You seem to understand that I want to be left alone yet you refuse to let me go, and you flood me with texts and guilt trips of a social life put on hold. I wonder if I will regret not spending every moment possible with you before I leave. Before I leave to face my destiny alone.

Kyle said that views change when a person breaks the heart of one of the sweetest girls... and I accepted that.
You did break my heart,not once, but twice, and though Im not perfect I gave my all, and it was not enough.
I've tried, I promise. There were talks and flirtatious touching, maybe even a kiss or two. But when your face didnt dissapear from my mind I knew I wasnt ready, and I hid.

Next month I leave to begin a month long medical treatment of which you will not be part of.
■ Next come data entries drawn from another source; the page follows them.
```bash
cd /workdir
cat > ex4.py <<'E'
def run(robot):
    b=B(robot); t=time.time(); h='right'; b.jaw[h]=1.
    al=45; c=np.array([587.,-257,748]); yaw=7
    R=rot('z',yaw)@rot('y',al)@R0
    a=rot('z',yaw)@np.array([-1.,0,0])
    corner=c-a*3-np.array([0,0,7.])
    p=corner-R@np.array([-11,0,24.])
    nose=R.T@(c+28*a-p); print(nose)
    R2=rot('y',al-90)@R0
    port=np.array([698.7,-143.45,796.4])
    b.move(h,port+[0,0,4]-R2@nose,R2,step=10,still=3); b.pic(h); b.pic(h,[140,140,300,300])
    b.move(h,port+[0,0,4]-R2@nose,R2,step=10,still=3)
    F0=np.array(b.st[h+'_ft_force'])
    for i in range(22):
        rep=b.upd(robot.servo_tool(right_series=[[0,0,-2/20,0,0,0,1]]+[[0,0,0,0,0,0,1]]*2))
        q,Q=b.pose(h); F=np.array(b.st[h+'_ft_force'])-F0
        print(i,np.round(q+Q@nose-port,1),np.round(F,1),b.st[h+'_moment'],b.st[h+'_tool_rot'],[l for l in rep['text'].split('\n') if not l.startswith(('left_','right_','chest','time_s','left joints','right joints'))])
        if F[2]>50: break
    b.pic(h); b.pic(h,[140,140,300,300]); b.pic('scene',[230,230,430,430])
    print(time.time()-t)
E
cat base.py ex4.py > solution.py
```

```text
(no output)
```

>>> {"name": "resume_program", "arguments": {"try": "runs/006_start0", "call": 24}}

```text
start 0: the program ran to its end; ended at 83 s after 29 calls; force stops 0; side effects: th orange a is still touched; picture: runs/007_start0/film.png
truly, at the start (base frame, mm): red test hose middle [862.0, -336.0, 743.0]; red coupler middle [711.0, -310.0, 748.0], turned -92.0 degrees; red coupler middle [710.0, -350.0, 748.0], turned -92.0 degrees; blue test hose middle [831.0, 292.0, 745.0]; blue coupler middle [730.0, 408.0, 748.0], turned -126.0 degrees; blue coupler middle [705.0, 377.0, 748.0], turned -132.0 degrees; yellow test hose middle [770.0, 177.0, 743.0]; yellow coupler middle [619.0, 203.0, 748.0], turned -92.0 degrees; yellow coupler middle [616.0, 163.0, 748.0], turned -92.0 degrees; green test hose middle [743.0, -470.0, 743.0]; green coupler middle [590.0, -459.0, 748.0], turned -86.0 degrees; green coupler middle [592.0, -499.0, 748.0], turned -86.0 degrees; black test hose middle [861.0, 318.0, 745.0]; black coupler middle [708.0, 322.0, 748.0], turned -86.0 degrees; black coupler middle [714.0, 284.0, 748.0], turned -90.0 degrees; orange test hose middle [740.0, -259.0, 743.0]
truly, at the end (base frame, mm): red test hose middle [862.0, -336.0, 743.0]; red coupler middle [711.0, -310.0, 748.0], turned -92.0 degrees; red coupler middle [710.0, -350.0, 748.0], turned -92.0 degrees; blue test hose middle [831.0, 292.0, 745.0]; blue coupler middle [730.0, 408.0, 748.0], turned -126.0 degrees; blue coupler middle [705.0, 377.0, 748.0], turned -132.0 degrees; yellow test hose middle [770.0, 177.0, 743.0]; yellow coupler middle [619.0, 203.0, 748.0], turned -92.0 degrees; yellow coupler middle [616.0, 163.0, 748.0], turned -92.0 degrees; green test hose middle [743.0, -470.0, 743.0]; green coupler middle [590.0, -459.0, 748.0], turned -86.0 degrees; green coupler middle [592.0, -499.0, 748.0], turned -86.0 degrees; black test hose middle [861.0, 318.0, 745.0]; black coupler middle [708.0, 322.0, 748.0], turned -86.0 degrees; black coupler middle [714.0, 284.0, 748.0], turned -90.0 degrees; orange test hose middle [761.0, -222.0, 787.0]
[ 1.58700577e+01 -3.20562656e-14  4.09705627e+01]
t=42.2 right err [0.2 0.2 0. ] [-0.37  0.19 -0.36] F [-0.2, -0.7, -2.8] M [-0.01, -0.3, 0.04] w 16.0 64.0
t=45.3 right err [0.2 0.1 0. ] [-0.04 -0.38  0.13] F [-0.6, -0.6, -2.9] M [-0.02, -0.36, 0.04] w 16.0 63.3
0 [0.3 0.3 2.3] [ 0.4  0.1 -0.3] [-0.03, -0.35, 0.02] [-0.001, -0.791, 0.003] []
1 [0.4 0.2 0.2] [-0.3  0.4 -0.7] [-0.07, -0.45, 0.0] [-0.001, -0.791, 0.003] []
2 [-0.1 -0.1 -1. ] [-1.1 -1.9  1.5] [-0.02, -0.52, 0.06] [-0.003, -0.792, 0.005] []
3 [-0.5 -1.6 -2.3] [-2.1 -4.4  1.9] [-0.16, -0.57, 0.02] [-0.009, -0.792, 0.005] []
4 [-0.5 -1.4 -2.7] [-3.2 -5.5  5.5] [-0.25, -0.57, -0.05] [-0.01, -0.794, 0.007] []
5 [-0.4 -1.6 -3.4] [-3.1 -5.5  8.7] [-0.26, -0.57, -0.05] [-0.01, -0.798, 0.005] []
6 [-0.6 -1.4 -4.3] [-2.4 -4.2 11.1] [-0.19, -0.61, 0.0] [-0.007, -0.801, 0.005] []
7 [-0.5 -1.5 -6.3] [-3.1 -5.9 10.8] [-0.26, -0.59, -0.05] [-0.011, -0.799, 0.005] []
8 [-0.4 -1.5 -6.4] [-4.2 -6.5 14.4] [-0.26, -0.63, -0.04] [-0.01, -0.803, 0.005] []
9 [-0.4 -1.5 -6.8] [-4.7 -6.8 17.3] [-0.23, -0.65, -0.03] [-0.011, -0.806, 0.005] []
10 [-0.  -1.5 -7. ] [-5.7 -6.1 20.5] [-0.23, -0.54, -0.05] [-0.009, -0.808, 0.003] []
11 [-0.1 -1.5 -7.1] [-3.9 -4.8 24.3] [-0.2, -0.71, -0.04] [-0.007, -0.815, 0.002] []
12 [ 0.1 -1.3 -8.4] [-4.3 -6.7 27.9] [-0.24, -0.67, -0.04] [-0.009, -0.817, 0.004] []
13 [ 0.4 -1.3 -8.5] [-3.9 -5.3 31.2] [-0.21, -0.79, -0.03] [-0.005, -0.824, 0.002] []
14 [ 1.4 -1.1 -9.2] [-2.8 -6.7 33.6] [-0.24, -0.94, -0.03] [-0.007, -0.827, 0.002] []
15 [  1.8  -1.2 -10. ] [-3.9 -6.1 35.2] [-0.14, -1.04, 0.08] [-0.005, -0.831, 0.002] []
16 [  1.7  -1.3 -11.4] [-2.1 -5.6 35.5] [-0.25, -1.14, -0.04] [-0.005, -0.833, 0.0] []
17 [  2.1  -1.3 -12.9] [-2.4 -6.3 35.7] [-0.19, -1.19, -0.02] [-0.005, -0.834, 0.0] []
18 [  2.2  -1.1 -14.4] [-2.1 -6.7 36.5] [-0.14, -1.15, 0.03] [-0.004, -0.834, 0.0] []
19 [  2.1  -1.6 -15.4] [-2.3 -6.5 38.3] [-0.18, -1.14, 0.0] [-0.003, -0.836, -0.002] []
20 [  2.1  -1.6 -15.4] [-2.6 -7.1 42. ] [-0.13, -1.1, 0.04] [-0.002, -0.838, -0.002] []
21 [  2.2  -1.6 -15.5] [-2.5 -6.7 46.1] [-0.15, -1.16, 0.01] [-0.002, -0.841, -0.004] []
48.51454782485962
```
The moments when I will need you most, you will have forgotten I exist. I cry at night dreaming of a future that may never come. The truth is if things dont get better, I want to be alone. Away from you and anyone else Ive ever loved. I always hated goodbyes.
Undecided and dissapointed in my behavior.
Id apologize but its not my fault.
But I am sorry.
For what, I dont know. For not knowing how to treat you? For trying too hard and not trying at all? For loving and hating you all at the same time. I wish you'd do that thing where you tell me everythings going to be ok, and fool me into thinking it will be. You were always good at that. And I miss it. I miss you. And I miss who I was around you. I guess not being able to have that makes me fight less.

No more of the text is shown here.